In my previous post, I explained how to implement a custom physical plan execution. However, this first version didn't use generated code which is also an interesting option to customize Apache Spark. And it's also the feature that I will cover in this post.

The post will be divided into several short parts. Each of them will focus on a specific feature of code generation. By the end of this post, you should be able to assembly these parts and understand the proposed custom physical execution.

CodegenContext

I introduced this class in The who, when, how and what of Apache Spark SQL code generation post but it needs some more detailed explanation now. Just to recall, this class acts as a container and a factory, i.e. it stores all variables and functions used in the generated code, but it also provides a lot of factory methods to create these variables and functions. For instance, you will use addMutableState(javaType: String, variableName: String, initFunc: String => String = _ => "", forceInline: Boolean = false, useFreshName: Boolean = true) to add a field holding a mutable state in the generated class. And among other possible methods you will find counters, input collections, or boolean flags.

Another factory method you can use in the generated class is freshName(name: String). It returns a unique name within the given instance of the generation context. It guarantees that you will never have conflicted variables so you can safely reference them in your code to generate.

CodegenContext also gives you a possibility to declare functions through addNewFunction(funcName: String, funcCode: String, inlineToOuterClass: Boolean = false). This method has an interesting inlining optimization (last argument). If it's true and the function becomes too big, it can be automatically inlined, i.e. moved into an external class.
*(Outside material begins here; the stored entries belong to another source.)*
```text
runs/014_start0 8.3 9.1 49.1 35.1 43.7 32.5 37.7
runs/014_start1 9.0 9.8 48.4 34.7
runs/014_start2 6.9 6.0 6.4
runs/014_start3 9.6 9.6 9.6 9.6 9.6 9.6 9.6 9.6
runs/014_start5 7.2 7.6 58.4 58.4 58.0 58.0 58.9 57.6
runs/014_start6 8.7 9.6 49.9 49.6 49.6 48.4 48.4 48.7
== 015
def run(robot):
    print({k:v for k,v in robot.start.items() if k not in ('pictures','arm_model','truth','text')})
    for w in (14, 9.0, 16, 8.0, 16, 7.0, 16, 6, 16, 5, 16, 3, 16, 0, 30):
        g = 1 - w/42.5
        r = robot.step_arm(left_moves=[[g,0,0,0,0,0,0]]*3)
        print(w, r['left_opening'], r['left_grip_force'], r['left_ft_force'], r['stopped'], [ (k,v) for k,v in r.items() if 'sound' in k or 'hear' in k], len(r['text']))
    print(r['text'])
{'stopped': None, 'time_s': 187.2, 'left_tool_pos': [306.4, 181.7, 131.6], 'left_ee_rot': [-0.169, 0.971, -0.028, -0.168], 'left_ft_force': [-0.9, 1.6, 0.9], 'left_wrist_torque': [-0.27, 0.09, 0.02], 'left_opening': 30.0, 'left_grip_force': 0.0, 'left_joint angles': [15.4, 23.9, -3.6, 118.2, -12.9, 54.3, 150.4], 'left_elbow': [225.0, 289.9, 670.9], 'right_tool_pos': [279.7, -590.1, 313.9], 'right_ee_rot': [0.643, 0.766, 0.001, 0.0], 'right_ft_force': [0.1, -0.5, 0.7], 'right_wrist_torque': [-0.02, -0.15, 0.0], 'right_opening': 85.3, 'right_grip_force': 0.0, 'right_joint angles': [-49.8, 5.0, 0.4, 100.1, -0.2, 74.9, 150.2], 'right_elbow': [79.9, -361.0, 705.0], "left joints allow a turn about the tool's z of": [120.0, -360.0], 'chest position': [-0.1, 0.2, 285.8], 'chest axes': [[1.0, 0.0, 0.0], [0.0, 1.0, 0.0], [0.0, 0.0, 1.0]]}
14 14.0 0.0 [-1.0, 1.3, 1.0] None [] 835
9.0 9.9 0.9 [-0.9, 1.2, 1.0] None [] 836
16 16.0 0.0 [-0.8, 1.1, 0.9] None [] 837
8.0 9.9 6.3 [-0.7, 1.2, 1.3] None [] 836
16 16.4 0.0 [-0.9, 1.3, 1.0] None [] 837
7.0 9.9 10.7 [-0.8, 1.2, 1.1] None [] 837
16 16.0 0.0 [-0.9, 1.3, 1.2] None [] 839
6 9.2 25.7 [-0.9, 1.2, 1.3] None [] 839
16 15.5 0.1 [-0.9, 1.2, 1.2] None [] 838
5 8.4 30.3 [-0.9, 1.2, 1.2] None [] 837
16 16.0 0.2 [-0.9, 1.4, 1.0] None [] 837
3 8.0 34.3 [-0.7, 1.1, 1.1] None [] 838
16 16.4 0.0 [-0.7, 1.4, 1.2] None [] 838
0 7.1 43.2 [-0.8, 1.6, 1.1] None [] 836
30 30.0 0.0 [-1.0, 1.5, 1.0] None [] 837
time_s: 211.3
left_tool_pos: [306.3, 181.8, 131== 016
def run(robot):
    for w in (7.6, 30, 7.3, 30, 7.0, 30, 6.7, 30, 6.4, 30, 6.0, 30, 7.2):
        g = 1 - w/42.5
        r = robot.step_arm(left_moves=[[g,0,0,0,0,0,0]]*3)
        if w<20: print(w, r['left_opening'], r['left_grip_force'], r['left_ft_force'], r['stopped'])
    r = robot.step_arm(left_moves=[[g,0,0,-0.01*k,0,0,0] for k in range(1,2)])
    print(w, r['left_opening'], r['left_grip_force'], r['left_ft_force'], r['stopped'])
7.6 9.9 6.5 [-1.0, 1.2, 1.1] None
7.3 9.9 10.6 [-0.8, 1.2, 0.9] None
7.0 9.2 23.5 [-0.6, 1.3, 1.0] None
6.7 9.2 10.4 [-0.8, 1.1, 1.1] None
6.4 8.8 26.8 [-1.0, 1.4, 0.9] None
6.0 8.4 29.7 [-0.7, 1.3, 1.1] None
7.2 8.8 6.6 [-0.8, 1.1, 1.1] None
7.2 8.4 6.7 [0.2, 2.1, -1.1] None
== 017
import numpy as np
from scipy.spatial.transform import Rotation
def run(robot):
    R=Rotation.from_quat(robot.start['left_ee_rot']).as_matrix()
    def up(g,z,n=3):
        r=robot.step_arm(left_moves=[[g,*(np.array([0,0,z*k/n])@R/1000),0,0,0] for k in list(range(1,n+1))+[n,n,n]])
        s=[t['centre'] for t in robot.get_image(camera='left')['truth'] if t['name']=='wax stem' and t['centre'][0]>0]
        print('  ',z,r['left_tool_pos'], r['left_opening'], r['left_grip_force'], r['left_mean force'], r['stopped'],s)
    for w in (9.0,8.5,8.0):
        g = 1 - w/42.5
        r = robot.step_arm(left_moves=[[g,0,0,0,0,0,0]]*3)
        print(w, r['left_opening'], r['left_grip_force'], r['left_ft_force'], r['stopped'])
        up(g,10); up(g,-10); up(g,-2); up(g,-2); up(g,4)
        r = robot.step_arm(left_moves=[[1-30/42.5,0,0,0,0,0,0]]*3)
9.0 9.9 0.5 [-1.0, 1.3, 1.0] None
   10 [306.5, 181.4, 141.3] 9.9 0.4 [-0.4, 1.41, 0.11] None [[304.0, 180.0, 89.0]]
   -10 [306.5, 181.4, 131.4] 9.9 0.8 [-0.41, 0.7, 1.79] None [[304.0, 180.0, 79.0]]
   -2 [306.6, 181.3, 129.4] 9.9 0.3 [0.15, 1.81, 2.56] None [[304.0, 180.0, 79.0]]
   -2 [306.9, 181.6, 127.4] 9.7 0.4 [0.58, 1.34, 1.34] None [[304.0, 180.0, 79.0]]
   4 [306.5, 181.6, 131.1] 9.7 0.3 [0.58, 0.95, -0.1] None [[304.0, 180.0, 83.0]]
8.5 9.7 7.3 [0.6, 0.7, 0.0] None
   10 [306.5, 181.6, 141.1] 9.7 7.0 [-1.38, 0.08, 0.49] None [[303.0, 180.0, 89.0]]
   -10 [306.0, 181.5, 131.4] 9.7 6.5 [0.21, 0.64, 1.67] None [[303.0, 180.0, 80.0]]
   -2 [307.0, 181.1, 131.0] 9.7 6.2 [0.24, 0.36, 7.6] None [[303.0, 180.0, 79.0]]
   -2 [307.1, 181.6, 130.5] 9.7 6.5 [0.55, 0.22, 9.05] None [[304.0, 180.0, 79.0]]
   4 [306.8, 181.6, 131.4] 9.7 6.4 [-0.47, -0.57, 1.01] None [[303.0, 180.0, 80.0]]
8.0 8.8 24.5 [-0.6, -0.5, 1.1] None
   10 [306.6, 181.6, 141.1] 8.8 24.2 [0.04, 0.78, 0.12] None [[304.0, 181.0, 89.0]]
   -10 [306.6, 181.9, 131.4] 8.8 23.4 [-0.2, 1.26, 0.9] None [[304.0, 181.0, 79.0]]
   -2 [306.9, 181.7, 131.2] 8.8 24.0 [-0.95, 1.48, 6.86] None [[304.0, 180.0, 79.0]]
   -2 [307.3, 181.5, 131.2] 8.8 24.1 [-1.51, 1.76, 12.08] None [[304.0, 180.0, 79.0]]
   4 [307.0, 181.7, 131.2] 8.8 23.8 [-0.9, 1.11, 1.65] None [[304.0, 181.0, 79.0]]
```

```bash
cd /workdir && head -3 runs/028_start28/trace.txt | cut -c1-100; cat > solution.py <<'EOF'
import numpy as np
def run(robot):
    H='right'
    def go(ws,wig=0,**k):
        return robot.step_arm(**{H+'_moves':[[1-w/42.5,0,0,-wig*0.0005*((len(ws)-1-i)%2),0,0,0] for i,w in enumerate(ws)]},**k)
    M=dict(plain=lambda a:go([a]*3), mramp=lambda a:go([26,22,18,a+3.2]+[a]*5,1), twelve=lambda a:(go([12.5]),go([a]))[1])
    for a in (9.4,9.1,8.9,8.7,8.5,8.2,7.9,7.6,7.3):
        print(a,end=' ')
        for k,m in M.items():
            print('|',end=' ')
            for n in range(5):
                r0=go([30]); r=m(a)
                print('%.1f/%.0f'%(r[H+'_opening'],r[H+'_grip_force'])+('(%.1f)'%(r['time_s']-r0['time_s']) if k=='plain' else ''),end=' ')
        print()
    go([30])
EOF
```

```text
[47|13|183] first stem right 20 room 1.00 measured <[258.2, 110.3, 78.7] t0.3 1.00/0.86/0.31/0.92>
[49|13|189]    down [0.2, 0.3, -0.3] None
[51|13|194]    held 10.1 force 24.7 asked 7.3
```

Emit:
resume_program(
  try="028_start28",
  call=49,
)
Of course, there are many other factory methods. The pattern to find them is to look for functions beginning with an "add*" prefix. I'm stopping with the 3 ones because there are other things to share.

Current vars vs INPUT_ROW

The second discussed point concerns CodegenContext's fields called currentVars and INPUT_ROW. Accordingly to the documentation:

  /**
   * Holding the variable name of the input row of the current operator, will be used by
   * `BoundReference` to generate code.
   *
   * Note that if `currentVars` is not null, `BoundReference` prefers `currentVars` over `INPUT_ROW`
   * to generate code. If you want to make sure the generated code use `INPUT_ROW`, you need to set
   * `currentVars` to null, or set `currentVars(i)` to null for certain columns, before calling
   * `Expression.genCode`.
   */
  var INPUT_ROW = "i"

  /**
   * Holding a list of generated columns as input of current operator, will be used by
   * BoundReference to generate code.
   */
  var currentVars: Seq[ExprCode] = null

So what it's all about? For a better understanding, we can simply check where BoundReference uses it to generate the code:

// org.apache.spark.sql.catalyst.expressions.BoundReference#doGenCode
  override def doGenCode(ctx: CodegenContext, ev: ExprCode): ExprCode = {
    if (ctx.currentVars != null && ctx.currentVars(ordinal) != null) {
      val oev = ctx.currentVars(ordinal)
      ev.isNull = oev.isNull
      ev.value = oev.value
      ev.copy(code = oev.code)
    } else {
      assert(ctx.INPUT_ROW != null, "INPUT_ROW and currentVars cannot both be null.")
      val javaType = JavaCode.javaType(dataType)
      val value = CodeGenerator.getValue(ctx.INPUT_ROW, dataType, ordinal.toString)
      if (nullable) {
        ev.copy(code =
          code"""
             |boolean ${ev.isNull} = ${ctx.INPUT_ROW}.isNullAt($ordinal);
             |$javaType ${ev.value} = ${ev.isNull} ?
             |  ${CodeGenerator.defaultValue(dataType)} : ($value);
           """.stripMargin)
      } else {
        ev.copy(code = code"$javaType ${ev.value} = $value;", isNull = FalseLiteral)
      }

If you've ever read the code generated by Apache Spark before, you will quickly make a link between these isNull cases and the code. The getValue function referenced by CodeGenerator is a simple pattern matching against a set of the available types and their getters:

  def getValue(input: String, dataType: DataType, ordinal: String): String = {
    val jt = javaType(dataType)
    dataType match {
      case _ if isPrimitiveType(jt) => s"$input.get${primitiveTypeName(jt)}($ordinal)"
      case t: DecimalType => s"$input.getDecimal($ordinal, ${t.precision}, ${t.scale})"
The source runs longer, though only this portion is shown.